The whole Eliminator thing, meanwhile, reminds me of an old Kids in the Hall sketch where a guy dresses up in a mask and calls himself Eradicator to dominate his gym’s racketball rankings.
Why is Maddy back in town?
A) She’s lying low after a series of dispensary fires in Cleveland.
B) She’s making pilgrimage to the Grotto of Saints Les and Lisa (now with a Best Actress Award!)
C) She works as a private detective, and Twin Galaxies has hired her to find some patsies to take the heat for Billy Mitchell’s latest scandal.
D) CANCER!!!!
E) All of the above.
F) Her parents needed some meat sock present to tell their Remember When story, and she fit the bill.
I grew up in the age of pinball. My roommate at college had a PONG game that he hooked up to our TV, which we had fun with. Then Space Invaders showed up in our student union arcade. I tried it a few times, but could never get good enough at it to have fun playing. I preferred pinball. It obeys real world physical laws (for the most part) and I could actually feel like I was part of the game. I also enjoyed playing Defender. The controls were very intuitive, and I could have fun playing it even though I really wasn’t very good at it. Of all the “modern” video games, that was my favorite.
I’ve enjoyed the information on the early days of FW. That is some extraordinary work that you’ve done, CBH. I didn’t really become aware of the strip until 1978 or so (when I started subscribing to a newspaper that carried it), and even then I kind of glossed over it.
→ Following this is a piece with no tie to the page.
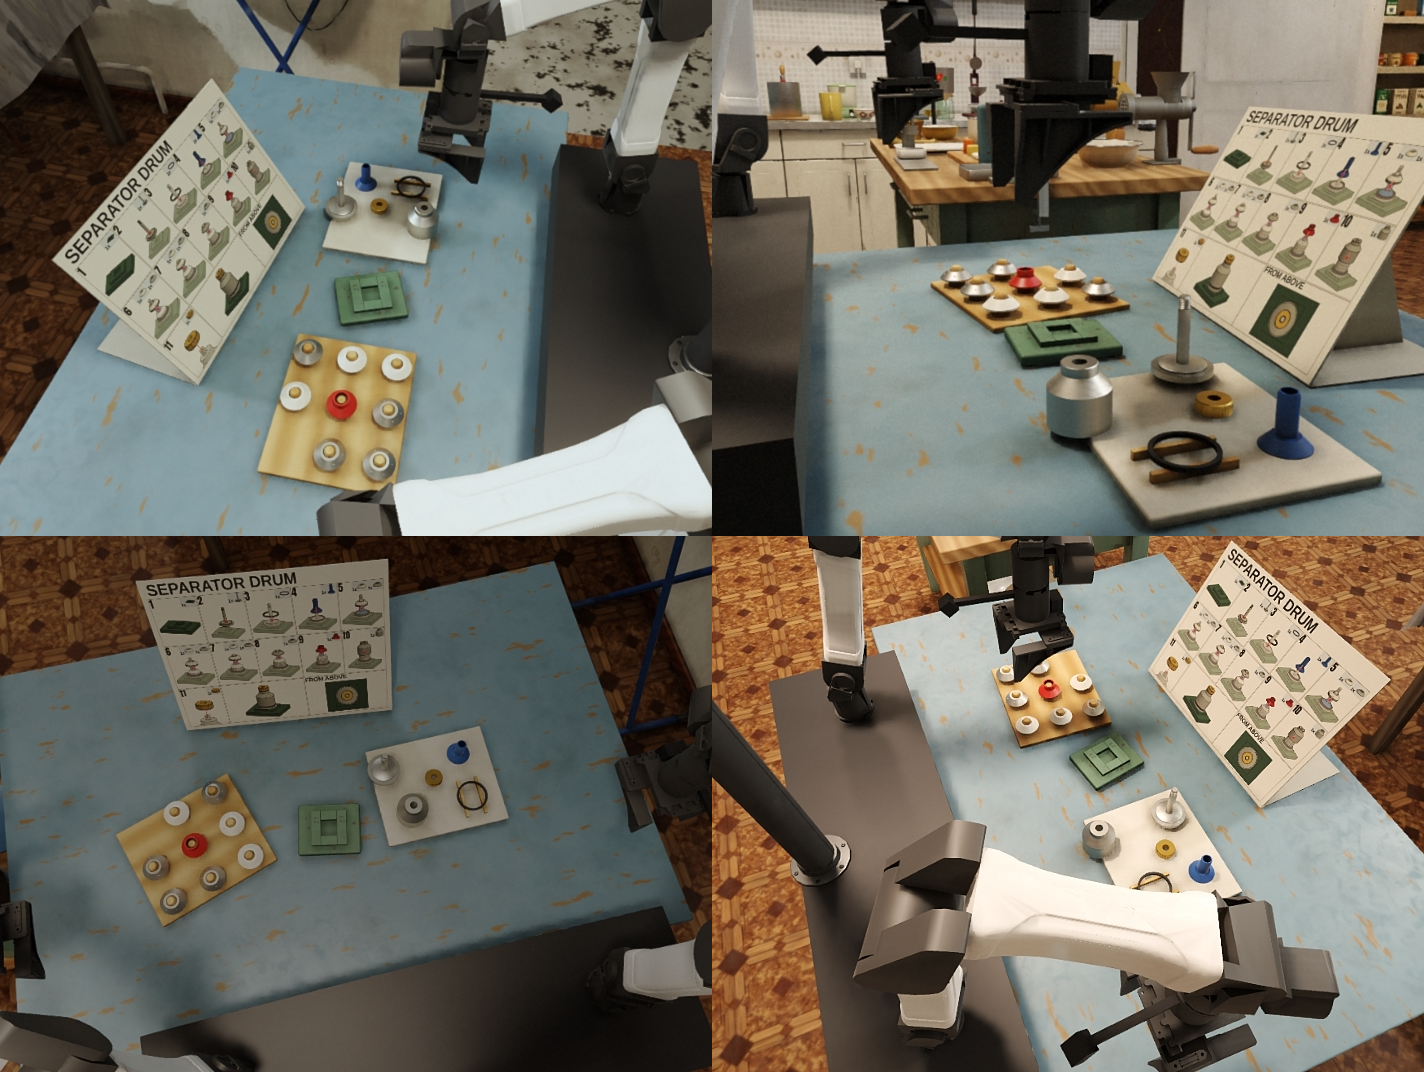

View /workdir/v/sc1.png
It wasn’t until I started reading the Comic Curmudgeon that I learned of the drastic dark turns. Eventually, I was led to this site (it was linked from TV Tropes, where I was reading the FW page after being pushed over the edge by the “Lisa phones in a bomb thread from beyond the grave” arc.
Holy cow, i almost thought CBH had created this Mary Ellen through the advanced photoshoppery skills she displayed on Sunday’s ersatz anniversary arc.
What a surprisingly deft characterization! TB really had it in him some days.